Yesterday I blogged about something I don't think I've hit on before--the pain of fibromyalgia.
I've decided I'm going to blog on this subject for one year, every day. See what works and what doesn't. See if I'm still sitting in the same place a year from now.
Today I work up with stiffness, soreness, and pain in my left shoulder and that side of my neck. That's unusual for me, because usually my pain is on my right side. By noon it had moved and the pain was being shared between both sides of my shoulders. How nice of it to share. @@
They are currently treating me with flexeril, a muscle relaxer, and the pain management specialist I went to yesterday started me on some new pain narcotic that starts with an N. Nucynta or something. All I know is it makes me feel foggy, dizzy, and tired but does nothing for the pain. It's incredibly expensive. I really don't understand why I can't just have Norco. I get that it's an addictive drug, but honestly I'd rather deal with the addiction concerns than live in pain.
There are days, like yesterday, that the pain is so acute I can't get out of bed, or I cry all day. Yesterday was a crying day. I cried for six hours or more, and now I'm crying again. It isn't that the pain in and of itself is so horrific. It's the day in, day out of pain that never lets up, that robs you of your life, that keeps you from doing the things you used to love.
I'd compare the pain I have today to severe whiplash from an auto accident. It's painful to turn my head in any direction, including to drive. There are some days I have migraines--pain gripping the entire side of my face that won't let go. But the worst is my shoulders. They hurt all. the. time. The pain is incredibly intense and I have only found two ways to improve it. One is, of course, the narcotic vicodin, which does relieve my pain tremendously. The other is massage, which removes it for a few hours before the muscles begin to spasm and contract again. There have been times my shoulders have hurt so badly I have been unable to wear a bra, forcing me to stay inside in a tee shirt.
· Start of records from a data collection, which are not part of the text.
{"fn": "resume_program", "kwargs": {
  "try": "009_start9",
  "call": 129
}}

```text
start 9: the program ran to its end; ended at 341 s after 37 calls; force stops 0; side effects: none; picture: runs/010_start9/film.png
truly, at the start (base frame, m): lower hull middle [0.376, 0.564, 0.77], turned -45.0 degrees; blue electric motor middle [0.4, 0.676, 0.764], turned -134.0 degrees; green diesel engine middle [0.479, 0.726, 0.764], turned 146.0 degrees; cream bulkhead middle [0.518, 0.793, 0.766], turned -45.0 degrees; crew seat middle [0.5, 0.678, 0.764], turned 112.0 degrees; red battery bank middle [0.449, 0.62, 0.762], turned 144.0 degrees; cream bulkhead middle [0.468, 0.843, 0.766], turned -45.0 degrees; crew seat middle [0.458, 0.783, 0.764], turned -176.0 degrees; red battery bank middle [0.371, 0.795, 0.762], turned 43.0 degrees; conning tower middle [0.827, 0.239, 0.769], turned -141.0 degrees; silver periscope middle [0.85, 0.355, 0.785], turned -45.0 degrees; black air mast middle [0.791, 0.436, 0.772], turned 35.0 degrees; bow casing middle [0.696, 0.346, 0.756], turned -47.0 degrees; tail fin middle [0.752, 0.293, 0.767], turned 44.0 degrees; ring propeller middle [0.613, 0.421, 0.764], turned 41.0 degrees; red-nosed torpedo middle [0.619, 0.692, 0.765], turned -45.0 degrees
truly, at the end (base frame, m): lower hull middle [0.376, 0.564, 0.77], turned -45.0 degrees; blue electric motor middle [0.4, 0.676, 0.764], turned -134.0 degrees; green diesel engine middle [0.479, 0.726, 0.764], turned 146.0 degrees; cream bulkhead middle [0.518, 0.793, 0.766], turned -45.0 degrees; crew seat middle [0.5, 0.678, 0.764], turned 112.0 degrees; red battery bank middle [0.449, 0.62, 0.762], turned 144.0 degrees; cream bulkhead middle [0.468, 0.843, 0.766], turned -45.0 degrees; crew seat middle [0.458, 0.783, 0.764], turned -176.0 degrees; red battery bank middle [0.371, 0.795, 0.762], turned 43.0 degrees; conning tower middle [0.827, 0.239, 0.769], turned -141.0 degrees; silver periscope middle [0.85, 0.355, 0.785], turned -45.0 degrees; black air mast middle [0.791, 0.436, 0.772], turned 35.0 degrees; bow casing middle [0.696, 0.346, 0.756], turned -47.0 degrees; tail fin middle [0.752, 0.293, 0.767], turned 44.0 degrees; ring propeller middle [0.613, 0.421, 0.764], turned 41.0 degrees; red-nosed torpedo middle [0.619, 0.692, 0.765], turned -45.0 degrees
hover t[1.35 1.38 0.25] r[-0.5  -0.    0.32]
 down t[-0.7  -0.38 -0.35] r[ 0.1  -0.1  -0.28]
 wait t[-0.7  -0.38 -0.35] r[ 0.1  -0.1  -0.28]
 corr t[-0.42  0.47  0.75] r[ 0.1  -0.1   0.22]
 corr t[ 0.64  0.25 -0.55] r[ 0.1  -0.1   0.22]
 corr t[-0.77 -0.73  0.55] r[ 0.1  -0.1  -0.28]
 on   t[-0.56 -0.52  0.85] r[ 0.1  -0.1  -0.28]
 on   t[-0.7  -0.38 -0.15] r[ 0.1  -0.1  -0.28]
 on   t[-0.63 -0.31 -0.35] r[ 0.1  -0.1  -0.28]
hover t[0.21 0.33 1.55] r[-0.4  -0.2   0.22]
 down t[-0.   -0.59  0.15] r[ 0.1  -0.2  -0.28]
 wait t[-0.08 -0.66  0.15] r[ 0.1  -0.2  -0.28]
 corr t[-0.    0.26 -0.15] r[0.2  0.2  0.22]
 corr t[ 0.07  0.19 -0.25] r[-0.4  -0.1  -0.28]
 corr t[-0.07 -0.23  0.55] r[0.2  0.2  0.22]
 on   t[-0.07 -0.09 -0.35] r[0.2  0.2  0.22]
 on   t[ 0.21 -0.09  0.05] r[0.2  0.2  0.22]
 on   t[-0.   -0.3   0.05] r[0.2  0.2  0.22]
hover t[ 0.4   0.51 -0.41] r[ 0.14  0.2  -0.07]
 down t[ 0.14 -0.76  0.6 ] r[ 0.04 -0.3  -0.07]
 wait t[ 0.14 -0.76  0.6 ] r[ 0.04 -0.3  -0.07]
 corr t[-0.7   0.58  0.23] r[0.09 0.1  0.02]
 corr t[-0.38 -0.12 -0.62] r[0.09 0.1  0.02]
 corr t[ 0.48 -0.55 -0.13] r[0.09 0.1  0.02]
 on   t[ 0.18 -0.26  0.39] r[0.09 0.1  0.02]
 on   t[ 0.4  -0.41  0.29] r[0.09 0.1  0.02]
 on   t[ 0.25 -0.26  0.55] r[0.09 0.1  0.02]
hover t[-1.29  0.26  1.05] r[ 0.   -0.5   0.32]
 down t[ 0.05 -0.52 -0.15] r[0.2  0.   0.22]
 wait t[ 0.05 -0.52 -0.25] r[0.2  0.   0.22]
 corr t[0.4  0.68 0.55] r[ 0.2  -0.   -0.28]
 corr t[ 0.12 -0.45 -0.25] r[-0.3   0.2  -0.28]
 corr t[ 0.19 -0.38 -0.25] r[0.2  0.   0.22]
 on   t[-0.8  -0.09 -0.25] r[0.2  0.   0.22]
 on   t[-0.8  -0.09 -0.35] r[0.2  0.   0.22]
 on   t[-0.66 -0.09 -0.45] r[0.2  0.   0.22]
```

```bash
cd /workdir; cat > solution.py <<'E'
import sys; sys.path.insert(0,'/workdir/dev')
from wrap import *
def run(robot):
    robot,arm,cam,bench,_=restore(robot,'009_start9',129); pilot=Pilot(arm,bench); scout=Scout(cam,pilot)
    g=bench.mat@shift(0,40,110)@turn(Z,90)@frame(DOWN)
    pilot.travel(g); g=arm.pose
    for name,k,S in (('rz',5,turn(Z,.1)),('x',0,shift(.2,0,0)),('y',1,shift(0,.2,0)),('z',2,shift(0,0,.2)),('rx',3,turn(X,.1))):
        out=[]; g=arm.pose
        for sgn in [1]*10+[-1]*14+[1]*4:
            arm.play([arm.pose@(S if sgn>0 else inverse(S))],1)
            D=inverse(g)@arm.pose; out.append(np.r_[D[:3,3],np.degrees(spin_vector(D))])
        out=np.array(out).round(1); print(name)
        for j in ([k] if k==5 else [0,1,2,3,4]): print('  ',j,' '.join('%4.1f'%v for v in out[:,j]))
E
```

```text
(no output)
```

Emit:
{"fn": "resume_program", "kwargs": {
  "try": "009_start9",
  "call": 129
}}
My lower back is known to give out and often aches if I'm on my feet too long or walking in the wrong kind of shoes or wearing the wrong kind of clothing, even. Pain in my back is common, and probably at least once every six months to a year now my back goes completely out, meaning I cannot stand straight at all and am in horrific pain if I try to stand, period.
I used to be the kind of person who agreed that narcotics should hardly ever be used, and that lots of people overprescribed them and overused them. I'm not a drug addict, do not use illegal drugs, nor do I smoke. On the rare occasions that I drink, I generally stop after one or two. However, the last several months have been life-altering for me in how I view these drugs. When I do not have an effective pain reliever to make living more bearable, I am not above going to a bar and having a couple of drinks. I've always heard it said that "alcohol masks the pain" and it does, just as vicodin does. The fact of the matter is that while certain medical conditions do have cures, there is no cure for fibromyalgia. I have begun treatment regimens but it's slow going and much harder to do when I'm in constant pain.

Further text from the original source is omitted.